I tend to come at the question of preservation upside down from what Pastor Green did. I think it’s counter-productive to have a starting or confessional position on preservation. The degree of preservation that the text has is the degree of preservation that we can establish. Not more, not less.

There actually is good evidence that Scripture has been preserved better than average. I don’t like to start with a degree or method of preservation in mind, though. Often confessional text critics run into problems when asked questions such as, “Where was the preserved text in 1515? If the preserved text was not in any single manuscript in 1515, how was the preserved text of any particular value to anyone at that point? Or any point before that? If it was in a single manuscript at that point, which one? If several identical manuscripts, which were they? How much deviation can there be and the text still be the preserved text?”

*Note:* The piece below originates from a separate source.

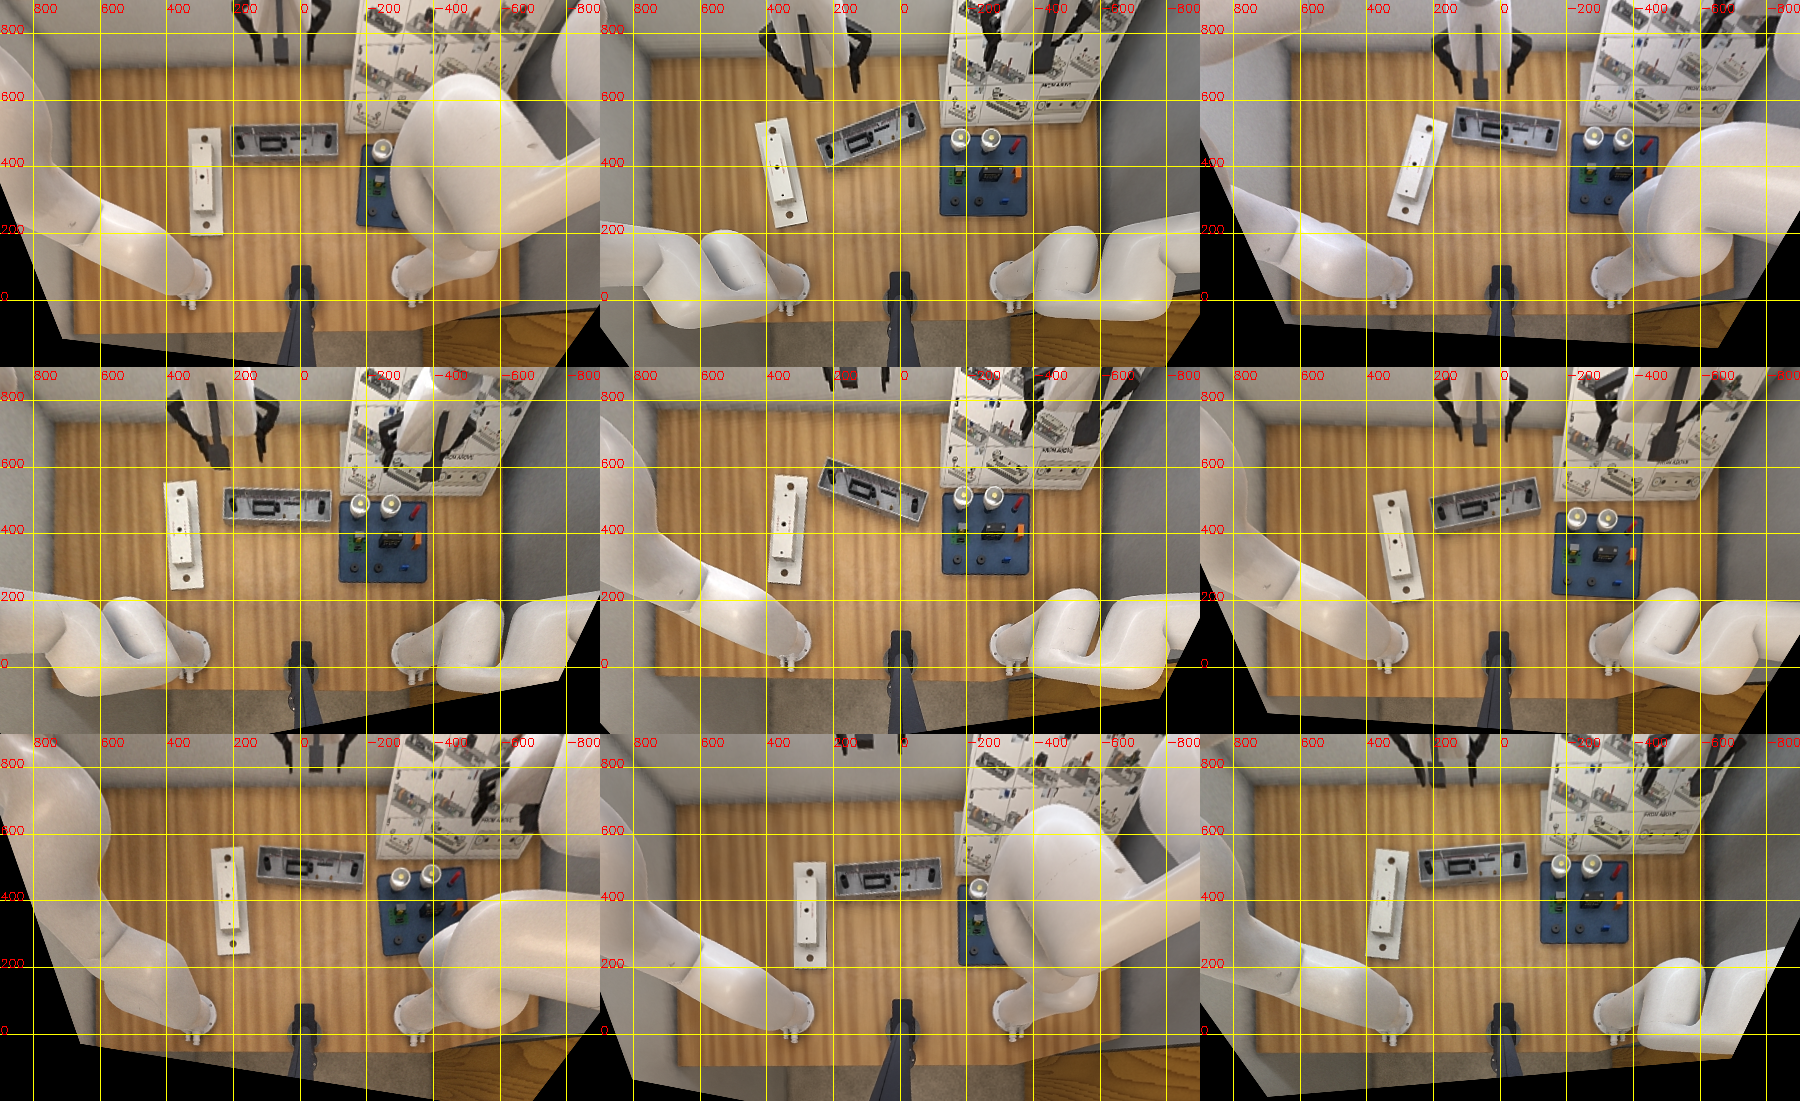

I recognize where our protestant commitment to the text came from. There was a point where the church had gone astray, assuming authority that didn’t belong to it. Grounding our beliefs in the text allowed us to break those shackles. However, this has a tendency to create problems unless we assume divine attributes exist within the text: we don’t want to serve erroneously, so Scripture is without error. We don’t want to serve partially, so Scripture is complete. We don’t want to serve the created, so Scripture is eternal. The facts tend to run against the evidence we have, though. The words of Scripture often reflect the thinking of the time it was written, even when that thought has long since stopped serving our society. The world changes, and new systems are created that Scripture doesn’t give a good answer to. We can establish literary dependency of various scriptural texts, and some of those dependencies are inconvenient. So what do we do?

There seem to be primarily two responses in the world. One is to double-down on the divine attributes we assign to scripture: scripture is right, so there must be a perfect Bible out there somewhere, free from error, complete, that depends on nothing except itself. But it’s always just out of reach. It’s the autographs, but they’re dust and we only have imperfect copies. Or it’s recoverable once we get the right text-critical method, which will be the one after the next one. Or it’s a particular manuscript that only one person knows is right. That’s where scripture is. This kind of thinking has more in common with conspiracy-theories than truth seeking.

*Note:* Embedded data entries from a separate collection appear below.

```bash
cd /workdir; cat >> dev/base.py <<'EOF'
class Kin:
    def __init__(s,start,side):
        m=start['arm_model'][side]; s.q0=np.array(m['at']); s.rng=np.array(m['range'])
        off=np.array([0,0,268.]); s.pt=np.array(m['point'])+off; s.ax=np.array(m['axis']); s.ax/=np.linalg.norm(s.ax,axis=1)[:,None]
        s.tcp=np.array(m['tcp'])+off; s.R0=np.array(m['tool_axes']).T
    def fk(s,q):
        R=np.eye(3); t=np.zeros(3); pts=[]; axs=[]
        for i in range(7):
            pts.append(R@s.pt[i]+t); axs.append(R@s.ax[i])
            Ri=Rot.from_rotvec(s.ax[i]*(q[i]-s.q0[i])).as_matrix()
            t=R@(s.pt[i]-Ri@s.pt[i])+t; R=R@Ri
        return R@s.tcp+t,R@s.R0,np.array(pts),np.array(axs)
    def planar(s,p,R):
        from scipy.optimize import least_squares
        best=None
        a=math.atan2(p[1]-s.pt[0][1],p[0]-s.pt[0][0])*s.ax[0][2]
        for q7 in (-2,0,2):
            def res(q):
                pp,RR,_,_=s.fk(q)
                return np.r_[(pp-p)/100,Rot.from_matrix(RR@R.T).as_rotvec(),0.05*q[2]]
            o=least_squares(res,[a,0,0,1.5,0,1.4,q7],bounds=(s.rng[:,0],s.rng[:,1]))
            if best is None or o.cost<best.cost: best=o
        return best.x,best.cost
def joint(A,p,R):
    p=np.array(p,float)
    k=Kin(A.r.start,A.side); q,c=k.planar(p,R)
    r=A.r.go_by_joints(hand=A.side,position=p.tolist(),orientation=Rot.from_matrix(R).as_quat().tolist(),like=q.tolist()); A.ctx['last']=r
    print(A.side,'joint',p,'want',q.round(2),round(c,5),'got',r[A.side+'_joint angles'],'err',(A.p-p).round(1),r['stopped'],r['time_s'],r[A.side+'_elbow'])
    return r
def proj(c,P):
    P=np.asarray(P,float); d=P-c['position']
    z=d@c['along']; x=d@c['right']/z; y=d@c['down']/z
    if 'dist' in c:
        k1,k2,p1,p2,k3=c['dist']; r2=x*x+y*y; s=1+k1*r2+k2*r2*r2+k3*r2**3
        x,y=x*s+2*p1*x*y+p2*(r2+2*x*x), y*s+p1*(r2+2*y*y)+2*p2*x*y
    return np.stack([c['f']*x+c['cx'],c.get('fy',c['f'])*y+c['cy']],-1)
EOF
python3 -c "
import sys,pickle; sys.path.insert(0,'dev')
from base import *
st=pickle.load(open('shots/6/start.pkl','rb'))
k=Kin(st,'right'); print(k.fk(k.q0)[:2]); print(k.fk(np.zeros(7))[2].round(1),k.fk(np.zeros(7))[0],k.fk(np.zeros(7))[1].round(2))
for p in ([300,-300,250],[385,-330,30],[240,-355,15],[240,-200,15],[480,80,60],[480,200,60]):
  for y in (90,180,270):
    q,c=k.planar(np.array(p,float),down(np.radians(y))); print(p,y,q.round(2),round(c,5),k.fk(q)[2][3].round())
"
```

The other extreme is to “deconstruct.” Scripture isn’t complete, it’s full of errors, it’s outdated, so chuck the whole thing and start over from scratch. Build your ethics and theology without scripture and without the church and call it a day.

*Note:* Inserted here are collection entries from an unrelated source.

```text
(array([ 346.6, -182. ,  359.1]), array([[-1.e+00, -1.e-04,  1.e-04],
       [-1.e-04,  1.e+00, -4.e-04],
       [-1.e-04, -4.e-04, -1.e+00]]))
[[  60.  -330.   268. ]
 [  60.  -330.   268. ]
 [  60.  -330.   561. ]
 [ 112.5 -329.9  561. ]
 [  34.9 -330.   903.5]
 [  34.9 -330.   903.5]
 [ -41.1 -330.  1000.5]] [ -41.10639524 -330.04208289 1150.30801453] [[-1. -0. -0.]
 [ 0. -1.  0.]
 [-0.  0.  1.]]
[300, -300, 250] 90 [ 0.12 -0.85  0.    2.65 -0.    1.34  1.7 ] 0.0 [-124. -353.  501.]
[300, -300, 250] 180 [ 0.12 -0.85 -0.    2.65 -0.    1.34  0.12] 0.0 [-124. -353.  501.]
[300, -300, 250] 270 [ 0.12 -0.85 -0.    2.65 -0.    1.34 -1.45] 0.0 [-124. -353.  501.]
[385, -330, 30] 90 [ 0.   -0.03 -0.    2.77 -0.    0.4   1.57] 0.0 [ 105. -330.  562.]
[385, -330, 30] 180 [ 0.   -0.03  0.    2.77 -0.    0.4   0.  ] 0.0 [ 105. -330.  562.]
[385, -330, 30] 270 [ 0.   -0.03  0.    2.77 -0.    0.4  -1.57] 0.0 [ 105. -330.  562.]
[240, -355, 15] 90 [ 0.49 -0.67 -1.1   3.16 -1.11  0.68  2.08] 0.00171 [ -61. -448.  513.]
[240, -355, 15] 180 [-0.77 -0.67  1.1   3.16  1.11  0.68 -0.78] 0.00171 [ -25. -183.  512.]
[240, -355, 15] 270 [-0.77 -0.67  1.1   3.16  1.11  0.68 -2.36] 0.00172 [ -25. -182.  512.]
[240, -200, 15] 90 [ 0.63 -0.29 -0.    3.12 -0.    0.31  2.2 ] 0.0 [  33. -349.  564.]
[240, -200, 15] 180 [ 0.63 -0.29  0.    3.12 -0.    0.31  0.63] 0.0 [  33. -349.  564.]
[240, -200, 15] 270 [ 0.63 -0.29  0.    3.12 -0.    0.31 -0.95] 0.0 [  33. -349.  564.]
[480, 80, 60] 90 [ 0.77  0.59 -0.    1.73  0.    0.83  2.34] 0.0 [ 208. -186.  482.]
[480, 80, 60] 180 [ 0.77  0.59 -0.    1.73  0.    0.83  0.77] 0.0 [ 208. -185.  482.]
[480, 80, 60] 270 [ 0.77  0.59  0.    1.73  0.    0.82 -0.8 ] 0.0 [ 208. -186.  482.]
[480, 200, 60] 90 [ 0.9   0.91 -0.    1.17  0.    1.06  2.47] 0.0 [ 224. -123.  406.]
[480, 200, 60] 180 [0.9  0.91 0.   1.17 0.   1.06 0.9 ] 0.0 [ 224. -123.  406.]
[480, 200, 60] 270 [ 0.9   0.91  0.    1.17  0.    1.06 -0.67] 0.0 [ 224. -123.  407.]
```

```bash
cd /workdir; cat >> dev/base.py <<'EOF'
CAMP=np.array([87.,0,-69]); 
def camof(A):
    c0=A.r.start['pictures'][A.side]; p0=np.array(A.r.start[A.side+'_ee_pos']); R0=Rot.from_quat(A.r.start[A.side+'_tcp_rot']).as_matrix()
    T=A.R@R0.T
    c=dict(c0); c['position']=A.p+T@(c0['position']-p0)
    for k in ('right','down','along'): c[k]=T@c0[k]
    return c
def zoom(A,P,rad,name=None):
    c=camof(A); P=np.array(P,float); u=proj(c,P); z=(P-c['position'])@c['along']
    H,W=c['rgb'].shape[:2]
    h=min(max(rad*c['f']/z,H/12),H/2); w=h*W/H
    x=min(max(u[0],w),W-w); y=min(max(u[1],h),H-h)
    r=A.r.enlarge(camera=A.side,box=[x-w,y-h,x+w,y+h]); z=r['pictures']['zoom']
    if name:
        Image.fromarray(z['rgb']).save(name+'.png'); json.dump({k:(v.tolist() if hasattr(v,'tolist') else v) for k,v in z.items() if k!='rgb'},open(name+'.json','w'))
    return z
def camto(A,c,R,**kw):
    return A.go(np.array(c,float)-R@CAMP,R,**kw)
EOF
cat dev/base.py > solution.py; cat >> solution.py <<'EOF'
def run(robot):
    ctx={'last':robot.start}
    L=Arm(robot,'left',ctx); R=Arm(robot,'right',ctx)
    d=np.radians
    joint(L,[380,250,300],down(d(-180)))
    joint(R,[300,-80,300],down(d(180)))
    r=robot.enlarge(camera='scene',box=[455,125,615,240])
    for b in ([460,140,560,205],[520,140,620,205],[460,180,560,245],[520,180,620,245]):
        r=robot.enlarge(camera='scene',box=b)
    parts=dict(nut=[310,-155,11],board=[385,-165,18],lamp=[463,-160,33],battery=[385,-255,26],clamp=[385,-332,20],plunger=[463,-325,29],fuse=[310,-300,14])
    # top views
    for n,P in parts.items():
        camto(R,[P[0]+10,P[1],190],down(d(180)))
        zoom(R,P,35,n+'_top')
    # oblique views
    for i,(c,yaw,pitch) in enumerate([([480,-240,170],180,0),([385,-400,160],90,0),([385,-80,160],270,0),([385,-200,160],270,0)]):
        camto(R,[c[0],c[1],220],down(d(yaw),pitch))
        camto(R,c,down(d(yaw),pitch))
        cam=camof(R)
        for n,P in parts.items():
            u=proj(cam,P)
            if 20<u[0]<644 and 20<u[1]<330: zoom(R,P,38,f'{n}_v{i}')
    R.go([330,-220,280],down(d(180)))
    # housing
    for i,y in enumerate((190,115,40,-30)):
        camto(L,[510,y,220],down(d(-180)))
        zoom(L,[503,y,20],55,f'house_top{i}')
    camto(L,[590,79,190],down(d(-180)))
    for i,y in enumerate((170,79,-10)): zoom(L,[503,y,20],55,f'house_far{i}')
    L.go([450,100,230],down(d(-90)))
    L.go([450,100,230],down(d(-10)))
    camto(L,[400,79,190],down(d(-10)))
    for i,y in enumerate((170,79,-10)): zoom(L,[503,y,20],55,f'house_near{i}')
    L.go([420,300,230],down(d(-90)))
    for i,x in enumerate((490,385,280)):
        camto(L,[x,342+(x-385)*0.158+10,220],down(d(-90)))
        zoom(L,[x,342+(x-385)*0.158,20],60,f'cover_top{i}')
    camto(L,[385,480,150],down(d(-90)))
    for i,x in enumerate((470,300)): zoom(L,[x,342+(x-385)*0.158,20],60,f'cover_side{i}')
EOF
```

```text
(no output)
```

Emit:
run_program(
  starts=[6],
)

I used to joke that I’ve never needed to deconstruct because I constructed my faith right the first time. That doesn’t mean what some people think it means, though. I have all kinds of things that I reevaluate all the time. For example, in 2021, when I started my project to pull together the evidence in favor of Matthew being originally written in Hebrew, I started out thinking that I would have to take on Markan Priority and establish myself in the traditionalist camp. It turned out that the existing evidence in favor of Markan Priority is very compelling, and Hebrew Matthew supported Markan Priority besides. That made me glad that when I had first written the chapter titles, I had purposely chosen generic titles that could swing either way as the evidence demanded. But my belief in God was not predicated on the order of authorship of the canonical Gospels. Accepting the traditional order of authorship for the canonical Gospels was a first pass at the data about their authorship. The impact on the rest of my beliefs was minimal.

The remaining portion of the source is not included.